Atlanta
Archdiocese receives ‘huge response’ to pastoral planning survey
By NICHOLE GOLDEN, Staff Writer | Published May 1, 2014
ATLANTA—The response to the Archdiocese of Atlanta’s pastoral plan survey, which will help guide the direction of the church locally, is being described as overwhelming.
The archdiocese received more than 14,700 responses to the survey conducted in March both online and in paper format.
According to Peter Faletti, director of planning and research for the archdiocese, the number of responses received is nearly three times higher than those for the family life survey requested by the Vatican in December.
“The sample size needed to generate a representative sample for the entire archdiocese with a confidence level of 99 percent is only 665, a level far exceeded by the total surveys received,” noted Faletti in a memo to pastors.
“This is a huge response. Obviously people want to be heard,” said Faletti in comments to The Georgia Bulletin.
The survey, collecting people’s opinions on key areas of their faith lives, was available in English, Spanish, Vietnamese, Korean, Portuguese and French. Responses were received in all languages. However, statistically, 88 percent of the responses received were in English, and 12 percent were in Spanish.
Over 1,000 people requested and sent in their responses on paper, rather than the online format.
Women made up nearly 65 percent of those who answered the survey. Respondents ranged in age from 14 to over 65. Statistically,
- 3 percent were 14-17 years old
- 4 percent were 18-24 years old
- 7 percent were 25-34 years old
- 16 percent were 35-44 years old
- 23 percent were 45-54 years old
- 22 percent were 55-64 years old
- 25 percent were 65 or older.
Sixty-eight percent of the respondents said they were married. The marital status of 15 percent of respondents, the next highest percentage, was single, never married. Six percent of those answering the survey were divorced, 4 percent were remarried and 1 percent separated. Six percent of those answering the survey said they were widowed.
Jenny Scheb, planning analyst with the archdiocesan Office of Planning and Research, said one of the more striking demographic details is the low response from those 14 to 24 years old.
“We definitely need to find a way to engage the youth across the archdiocese as they have the lowest number of respondents,” said Scheb.
Scheb said that not all parishes track language spoken or other identifying information of parishioners so it’s difficult to have conclusive data on if the respondents mirror the make-up of the archdiocese on the whole.
“However, 70 percent of respondents identified as non-Hispanic white,” said Scheb. “We estimate a much more diverse population in the archdiocese and will ask the clergy and deanery level meeting delegates to consider their entire parish population when proposing recommendations.”
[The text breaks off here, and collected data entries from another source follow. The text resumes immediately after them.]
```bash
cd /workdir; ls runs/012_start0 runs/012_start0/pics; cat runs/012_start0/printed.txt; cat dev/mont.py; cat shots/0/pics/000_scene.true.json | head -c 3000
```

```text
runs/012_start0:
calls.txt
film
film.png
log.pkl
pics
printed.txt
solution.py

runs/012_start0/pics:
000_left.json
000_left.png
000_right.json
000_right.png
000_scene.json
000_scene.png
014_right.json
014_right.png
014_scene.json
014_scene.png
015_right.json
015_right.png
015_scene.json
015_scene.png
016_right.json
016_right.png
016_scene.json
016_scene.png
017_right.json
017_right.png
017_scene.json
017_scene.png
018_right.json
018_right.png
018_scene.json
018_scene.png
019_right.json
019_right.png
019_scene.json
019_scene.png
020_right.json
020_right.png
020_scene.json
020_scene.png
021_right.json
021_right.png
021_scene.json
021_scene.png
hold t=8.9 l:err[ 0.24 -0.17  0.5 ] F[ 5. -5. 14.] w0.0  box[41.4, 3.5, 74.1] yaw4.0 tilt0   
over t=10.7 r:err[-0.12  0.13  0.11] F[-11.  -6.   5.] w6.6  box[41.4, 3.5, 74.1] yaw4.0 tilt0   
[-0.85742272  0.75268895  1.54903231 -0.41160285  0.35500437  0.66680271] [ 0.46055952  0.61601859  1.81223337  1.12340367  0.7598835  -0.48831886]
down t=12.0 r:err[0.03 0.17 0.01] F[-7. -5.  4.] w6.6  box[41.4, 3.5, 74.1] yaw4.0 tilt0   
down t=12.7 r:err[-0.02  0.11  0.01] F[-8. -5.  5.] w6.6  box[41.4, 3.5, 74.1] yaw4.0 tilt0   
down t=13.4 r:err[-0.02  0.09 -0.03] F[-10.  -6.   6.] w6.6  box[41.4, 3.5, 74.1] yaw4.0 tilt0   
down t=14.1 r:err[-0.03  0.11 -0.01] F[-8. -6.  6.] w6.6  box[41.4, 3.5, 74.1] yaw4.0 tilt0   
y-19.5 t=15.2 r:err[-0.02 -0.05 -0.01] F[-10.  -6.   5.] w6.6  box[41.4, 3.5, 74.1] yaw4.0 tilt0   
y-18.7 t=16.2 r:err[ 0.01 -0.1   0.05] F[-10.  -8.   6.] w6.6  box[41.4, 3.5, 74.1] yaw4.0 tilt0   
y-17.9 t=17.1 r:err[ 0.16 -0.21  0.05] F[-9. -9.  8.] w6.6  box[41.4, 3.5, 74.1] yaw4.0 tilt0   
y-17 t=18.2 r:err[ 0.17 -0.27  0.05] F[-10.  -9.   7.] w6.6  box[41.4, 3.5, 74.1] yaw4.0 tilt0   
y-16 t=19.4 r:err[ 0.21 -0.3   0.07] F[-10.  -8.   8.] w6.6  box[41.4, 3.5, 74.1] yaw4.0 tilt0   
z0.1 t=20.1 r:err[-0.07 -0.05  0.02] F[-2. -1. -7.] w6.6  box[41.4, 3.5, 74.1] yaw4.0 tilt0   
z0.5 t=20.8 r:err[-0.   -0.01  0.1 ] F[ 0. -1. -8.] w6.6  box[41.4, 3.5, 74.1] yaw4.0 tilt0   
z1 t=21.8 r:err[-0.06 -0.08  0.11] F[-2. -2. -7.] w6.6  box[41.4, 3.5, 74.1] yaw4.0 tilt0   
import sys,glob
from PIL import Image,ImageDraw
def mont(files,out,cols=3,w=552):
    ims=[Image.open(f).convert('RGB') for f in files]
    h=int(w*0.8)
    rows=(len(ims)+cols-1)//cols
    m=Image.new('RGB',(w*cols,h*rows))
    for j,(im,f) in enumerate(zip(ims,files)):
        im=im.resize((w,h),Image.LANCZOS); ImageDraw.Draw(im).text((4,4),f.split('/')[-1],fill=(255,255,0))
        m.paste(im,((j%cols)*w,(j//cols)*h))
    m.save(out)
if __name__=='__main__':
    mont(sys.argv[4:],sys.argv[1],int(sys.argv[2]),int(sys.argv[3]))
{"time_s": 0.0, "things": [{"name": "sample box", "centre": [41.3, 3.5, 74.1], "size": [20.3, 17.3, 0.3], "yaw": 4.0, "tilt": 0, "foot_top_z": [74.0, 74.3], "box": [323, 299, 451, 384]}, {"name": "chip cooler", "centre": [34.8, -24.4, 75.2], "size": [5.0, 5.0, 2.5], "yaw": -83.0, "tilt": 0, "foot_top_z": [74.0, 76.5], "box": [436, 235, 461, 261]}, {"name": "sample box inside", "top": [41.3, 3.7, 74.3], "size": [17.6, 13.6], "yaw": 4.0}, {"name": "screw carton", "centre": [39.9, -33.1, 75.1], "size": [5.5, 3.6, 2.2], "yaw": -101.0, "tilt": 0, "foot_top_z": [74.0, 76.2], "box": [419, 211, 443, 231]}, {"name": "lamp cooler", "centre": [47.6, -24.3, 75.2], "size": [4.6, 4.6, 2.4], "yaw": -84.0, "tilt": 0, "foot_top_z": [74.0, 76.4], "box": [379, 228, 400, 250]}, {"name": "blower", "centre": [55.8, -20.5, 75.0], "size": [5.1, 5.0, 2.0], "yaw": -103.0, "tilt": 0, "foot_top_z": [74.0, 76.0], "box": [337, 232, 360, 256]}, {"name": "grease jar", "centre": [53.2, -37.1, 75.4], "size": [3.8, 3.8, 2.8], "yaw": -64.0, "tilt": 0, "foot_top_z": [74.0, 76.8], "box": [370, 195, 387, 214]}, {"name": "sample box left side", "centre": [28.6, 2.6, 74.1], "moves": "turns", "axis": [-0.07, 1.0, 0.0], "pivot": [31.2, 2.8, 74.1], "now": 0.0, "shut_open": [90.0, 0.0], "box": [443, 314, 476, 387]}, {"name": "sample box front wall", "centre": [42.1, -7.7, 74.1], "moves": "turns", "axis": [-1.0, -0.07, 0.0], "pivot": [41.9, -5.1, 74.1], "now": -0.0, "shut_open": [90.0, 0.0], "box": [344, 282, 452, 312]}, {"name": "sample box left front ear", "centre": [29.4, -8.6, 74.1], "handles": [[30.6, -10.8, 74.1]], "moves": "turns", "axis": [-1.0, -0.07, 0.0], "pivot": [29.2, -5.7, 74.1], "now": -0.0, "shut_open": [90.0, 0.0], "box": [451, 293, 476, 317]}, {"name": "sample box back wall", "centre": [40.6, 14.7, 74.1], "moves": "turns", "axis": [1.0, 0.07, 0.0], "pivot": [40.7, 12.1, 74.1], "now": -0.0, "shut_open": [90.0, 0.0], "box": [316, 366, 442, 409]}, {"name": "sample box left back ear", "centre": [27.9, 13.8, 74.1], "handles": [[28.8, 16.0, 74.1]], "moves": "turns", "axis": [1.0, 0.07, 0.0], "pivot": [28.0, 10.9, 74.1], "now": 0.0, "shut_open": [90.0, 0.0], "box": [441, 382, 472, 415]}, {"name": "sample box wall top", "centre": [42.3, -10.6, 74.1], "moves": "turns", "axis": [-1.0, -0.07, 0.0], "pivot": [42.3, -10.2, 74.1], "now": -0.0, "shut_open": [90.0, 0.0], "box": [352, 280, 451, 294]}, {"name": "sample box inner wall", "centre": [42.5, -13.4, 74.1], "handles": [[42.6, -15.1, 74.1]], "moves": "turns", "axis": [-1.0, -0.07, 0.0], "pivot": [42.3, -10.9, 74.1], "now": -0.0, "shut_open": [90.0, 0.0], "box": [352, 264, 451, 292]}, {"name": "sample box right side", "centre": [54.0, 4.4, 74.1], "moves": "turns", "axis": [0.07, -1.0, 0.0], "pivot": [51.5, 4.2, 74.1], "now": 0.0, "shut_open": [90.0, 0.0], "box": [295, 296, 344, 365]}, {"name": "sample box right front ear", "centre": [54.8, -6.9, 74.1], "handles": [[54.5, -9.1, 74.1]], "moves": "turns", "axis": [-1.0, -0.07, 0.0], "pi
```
The questions covered spiritual needs, how well believers know the faith, and how it is lived.
In his pastoral letter of March 8, Archbishop Wilton D. Gregory invited all “active, inactive and former Catholics” to respond to the survey that would help identify key issues that would become the focus of an emerging archdiocesan pastoral plan.
Every survey had an opportunity for people to write comments on it after basic questions were answered. The archdiocese’s planning department pulled together a team of people to look at all the comments and from them draw valuable information.
The next step is for the planning department to report on what the critical or key pastoral issues appear to be for the people based on the survey and comments.
“Because of the way we structured the survey we will be able to provide every parish with a summary of their parish response so they can see what their own parish is saying,” said Faletti.
These parish-level summaries will be completed in mid-May without identifying individual respondents, but providing the number who responded and statistics and key themes.
Faletti said during the summer every parish would review the key issues from the survey and apply the wisdom of that individual community to find ways to respond pastorally on each issue.
As the process continues, parish responses will be gathered in each of the 10 deaneries. In September, the Convocation of Priests will devote its meeting to the issues and priests’ assessment of how to respond pastorally.
By year’s end, the archbishop will select recommendations to implement with the goal of welcoming people back to the church and re-energizing the faithful.
Implementation of the official pastoral plan is slated for January 2015.
The next issue of The Georgia Bulletin will include an article on the key pastoral issues that people have raised through the survey, as well as an article on the next steps in the process.